After the war, Bingham gave up academics for politics. He became Republican lieutenant-governor of Connecticut in 1922, won election as governor of the state in November 1924 — and then as U.S. senator for the state in a December 1924 byelection to fill the seat left vacant by the suicide of Sen. Frank Bosworth Brandegee.

Bingham immediately took his Senate seat and then became governor of Connecticut for exactly two days — Jan. 7-8, 1925 — before resigning the governorship in favour of the Senate.

Bingham's Senate career was a mixed success. He was a strong advocate of aviation and was known as "the Flying Senator."

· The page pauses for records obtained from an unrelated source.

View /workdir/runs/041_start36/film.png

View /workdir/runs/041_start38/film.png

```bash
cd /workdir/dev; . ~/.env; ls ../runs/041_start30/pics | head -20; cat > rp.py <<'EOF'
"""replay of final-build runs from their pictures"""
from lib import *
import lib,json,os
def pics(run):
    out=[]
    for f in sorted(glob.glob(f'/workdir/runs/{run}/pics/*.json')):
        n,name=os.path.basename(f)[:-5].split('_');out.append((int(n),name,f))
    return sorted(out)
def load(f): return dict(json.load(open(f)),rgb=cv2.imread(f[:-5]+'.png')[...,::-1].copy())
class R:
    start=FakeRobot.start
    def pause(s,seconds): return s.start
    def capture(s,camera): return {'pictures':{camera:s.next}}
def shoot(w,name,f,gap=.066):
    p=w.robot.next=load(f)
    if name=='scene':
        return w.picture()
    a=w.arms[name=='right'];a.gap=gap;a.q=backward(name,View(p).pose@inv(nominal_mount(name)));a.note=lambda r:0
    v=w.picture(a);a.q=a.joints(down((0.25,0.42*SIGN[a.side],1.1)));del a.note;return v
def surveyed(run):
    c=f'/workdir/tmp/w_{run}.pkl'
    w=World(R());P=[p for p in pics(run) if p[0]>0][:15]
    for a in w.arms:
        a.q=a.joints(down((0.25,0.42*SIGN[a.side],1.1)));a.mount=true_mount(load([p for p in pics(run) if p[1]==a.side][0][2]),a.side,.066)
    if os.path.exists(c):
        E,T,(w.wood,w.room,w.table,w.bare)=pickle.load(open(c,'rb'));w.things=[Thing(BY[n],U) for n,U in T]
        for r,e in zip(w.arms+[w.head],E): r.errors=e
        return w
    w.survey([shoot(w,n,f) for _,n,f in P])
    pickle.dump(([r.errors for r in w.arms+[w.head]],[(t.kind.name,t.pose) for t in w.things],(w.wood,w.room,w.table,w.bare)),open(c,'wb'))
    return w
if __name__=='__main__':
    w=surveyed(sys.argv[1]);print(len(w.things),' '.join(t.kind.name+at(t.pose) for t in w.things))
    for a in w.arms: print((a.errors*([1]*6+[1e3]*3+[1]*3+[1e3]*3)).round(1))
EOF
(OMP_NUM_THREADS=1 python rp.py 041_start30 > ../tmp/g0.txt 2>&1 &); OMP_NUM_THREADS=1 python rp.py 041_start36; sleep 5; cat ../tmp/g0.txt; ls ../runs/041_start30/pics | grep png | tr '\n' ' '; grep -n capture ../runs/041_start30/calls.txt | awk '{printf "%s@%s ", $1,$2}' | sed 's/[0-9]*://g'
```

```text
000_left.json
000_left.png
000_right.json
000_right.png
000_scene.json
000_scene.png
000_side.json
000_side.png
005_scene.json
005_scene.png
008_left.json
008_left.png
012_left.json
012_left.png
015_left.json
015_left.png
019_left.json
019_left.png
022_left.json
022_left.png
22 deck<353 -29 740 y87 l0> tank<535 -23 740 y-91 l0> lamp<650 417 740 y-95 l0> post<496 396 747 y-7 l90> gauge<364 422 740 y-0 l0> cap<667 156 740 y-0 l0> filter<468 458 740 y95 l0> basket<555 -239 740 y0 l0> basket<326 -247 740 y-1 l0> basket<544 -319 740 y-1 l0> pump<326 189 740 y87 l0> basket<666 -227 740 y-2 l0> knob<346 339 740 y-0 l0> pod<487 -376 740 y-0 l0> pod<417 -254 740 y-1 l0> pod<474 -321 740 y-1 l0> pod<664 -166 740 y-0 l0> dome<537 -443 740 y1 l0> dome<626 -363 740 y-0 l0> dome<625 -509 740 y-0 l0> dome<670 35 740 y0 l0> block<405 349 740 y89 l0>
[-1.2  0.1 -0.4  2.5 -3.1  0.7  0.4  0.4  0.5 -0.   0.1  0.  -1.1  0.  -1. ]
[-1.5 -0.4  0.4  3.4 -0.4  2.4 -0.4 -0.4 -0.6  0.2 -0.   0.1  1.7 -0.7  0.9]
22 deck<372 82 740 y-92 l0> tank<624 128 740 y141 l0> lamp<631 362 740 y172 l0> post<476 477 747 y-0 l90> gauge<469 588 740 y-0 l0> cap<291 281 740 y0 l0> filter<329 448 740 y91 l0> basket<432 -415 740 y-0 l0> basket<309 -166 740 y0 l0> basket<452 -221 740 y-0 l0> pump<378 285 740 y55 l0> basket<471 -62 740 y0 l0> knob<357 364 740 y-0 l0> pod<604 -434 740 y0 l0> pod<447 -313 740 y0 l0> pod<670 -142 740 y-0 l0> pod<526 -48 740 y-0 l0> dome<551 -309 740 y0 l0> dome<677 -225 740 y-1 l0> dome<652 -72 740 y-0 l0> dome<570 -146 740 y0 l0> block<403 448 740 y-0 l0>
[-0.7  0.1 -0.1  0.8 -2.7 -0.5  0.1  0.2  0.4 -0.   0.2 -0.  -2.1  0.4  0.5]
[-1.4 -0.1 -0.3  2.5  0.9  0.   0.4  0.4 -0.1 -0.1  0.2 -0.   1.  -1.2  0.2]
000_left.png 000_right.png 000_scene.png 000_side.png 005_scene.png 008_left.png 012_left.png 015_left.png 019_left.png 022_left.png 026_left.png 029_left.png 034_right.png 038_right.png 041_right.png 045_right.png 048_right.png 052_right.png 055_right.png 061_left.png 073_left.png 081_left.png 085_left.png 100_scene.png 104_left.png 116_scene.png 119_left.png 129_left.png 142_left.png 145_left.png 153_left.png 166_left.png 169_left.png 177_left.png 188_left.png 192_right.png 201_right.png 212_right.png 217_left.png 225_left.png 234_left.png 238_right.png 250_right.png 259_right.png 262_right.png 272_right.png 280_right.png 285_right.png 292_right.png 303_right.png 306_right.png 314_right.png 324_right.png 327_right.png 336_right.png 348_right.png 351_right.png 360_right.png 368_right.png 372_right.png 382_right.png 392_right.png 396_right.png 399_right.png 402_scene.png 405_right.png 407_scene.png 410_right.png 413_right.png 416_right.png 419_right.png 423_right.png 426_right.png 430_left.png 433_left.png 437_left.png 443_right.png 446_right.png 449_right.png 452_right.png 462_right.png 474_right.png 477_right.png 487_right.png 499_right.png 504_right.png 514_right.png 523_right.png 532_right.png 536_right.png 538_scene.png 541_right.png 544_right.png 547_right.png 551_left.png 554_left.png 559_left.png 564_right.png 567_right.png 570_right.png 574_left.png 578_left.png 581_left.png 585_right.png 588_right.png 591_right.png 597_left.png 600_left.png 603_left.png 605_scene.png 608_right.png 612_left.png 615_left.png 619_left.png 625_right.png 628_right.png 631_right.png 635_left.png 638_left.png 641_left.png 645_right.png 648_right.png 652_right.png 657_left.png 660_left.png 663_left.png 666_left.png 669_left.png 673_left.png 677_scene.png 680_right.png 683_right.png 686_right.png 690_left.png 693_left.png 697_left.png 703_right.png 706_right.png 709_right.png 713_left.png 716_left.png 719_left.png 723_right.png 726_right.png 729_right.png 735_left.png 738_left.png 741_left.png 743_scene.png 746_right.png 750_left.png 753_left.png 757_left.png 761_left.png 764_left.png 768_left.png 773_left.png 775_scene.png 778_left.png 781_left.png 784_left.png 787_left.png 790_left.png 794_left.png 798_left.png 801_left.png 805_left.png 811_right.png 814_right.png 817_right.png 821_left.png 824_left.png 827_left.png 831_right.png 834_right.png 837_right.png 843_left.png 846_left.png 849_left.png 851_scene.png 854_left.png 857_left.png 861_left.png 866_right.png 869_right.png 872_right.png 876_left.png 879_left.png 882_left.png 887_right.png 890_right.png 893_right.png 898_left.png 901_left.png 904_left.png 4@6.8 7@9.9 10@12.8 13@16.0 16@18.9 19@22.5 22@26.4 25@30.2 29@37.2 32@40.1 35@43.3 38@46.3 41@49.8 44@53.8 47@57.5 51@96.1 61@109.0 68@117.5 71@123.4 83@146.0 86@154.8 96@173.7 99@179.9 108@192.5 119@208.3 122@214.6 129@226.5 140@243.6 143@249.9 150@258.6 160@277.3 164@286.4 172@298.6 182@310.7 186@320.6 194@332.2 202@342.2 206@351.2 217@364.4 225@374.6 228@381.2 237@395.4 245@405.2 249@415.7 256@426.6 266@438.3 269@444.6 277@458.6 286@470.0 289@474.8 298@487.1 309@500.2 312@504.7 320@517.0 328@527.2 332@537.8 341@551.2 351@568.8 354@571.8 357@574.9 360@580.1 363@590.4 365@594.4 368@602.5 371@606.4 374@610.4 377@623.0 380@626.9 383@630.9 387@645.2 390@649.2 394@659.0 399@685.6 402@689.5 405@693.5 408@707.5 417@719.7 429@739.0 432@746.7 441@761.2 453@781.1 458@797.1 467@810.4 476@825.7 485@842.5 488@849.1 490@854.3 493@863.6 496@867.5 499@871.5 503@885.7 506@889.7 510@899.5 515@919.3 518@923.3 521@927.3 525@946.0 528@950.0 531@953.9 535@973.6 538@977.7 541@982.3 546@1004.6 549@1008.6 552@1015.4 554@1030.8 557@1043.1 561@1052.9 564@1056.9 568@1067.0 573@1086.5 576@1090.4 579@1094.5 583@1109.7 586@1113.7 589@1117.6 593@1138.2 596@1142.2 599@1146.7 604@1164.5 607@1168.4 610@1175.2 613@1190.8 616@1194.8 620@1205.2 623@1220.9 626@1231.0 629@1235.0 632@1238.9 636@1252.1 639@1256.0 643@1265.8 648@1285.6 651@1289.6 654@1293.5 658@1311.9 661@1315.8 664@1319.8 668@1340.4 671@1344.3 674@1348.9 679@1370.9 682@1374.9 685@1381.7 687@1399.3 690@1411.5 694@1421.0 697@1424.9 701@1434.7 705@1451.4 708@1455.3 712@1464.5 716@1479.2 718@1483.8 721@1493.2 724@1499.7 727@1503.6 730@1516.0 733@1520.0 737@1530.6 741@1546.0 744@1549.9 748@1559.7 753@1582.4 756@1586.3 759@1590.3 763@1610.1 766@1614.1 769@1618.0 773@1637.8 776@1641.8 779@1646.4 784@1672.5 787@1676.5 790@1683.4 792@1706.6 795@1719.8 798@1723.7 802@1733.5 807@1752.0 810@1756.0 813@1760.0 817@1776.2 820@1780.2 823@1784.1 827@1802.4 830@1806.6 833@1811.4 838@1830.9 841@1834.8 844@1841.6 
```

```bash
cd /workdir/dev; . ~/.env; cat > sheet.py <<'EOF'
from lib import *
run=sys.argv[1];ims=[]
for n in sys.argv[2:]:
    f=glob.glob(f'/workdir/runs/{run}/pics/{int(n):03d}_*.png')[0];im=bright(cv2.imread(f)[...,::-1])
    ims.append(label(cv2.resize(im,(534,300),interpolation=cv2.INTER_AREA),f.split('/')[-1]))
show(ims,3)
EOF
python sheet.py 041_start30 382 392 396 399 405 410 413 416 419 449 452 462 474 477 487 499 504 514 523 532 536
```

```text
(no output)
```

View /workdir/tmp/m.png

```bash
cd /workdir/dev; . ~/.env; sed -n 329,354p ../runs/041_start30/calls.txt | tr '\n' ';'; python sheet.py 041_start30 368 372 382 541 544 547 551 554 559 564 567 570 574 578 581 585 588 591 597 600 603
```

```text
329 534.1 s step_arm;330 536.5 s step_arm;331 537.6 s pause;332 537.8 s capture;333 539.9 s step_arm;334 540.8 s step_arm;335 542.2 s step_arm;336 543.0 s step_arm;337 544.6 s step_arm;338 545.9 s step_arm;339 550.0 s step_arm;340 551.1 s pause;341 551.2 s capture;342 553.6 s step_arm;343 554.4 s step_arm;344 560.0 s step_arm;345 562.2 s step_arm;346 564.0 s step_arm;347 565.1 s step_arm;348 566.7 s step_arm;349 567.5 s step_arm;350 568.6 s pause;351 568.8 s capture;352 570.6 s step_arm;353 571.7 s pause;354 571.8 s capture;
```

In these accompanying 1931 photos, you will see Bingham getting out of an autogiro, a cross between a helicopter and airplane, that had just flown him from the U.S. Capitol Building to a golf game at a suburban Washington course.

autogiro

capitol

However he was also censured by the Senate in 1929 for unethical dealings with a lobbyist.

Bingham lost his bid for re-election in 1932 in the Roosevelt Democratic sweep and retired from politics.

Shortly afterwards, Alfreda divorced him — in part because of his womanizing and also because his administration of her fortune had become highly suspect.

Bingham got into business with rocky results, married a woman half his age in 1937 and wrote a bestseller in 1948 — Lost City of the Incas — based on his Machu Picchu expeditions four decades earlier.

Bingham died in 1956 at age 80. He was a legend four times over — a daring, charismatic explorer and adventurer, a writer who caught the public's imagination (and his self-promotion was certainly deserved), a war hero and a successful academic and politician with genuine star quality.

He was also a bit of a cad in his private life, a manipulator and conniver, and a highly self-involved egoist — all qualities that Bingham probably needed to become one the most extraordinary heroes of the 20th Century — the real Indiana Jones.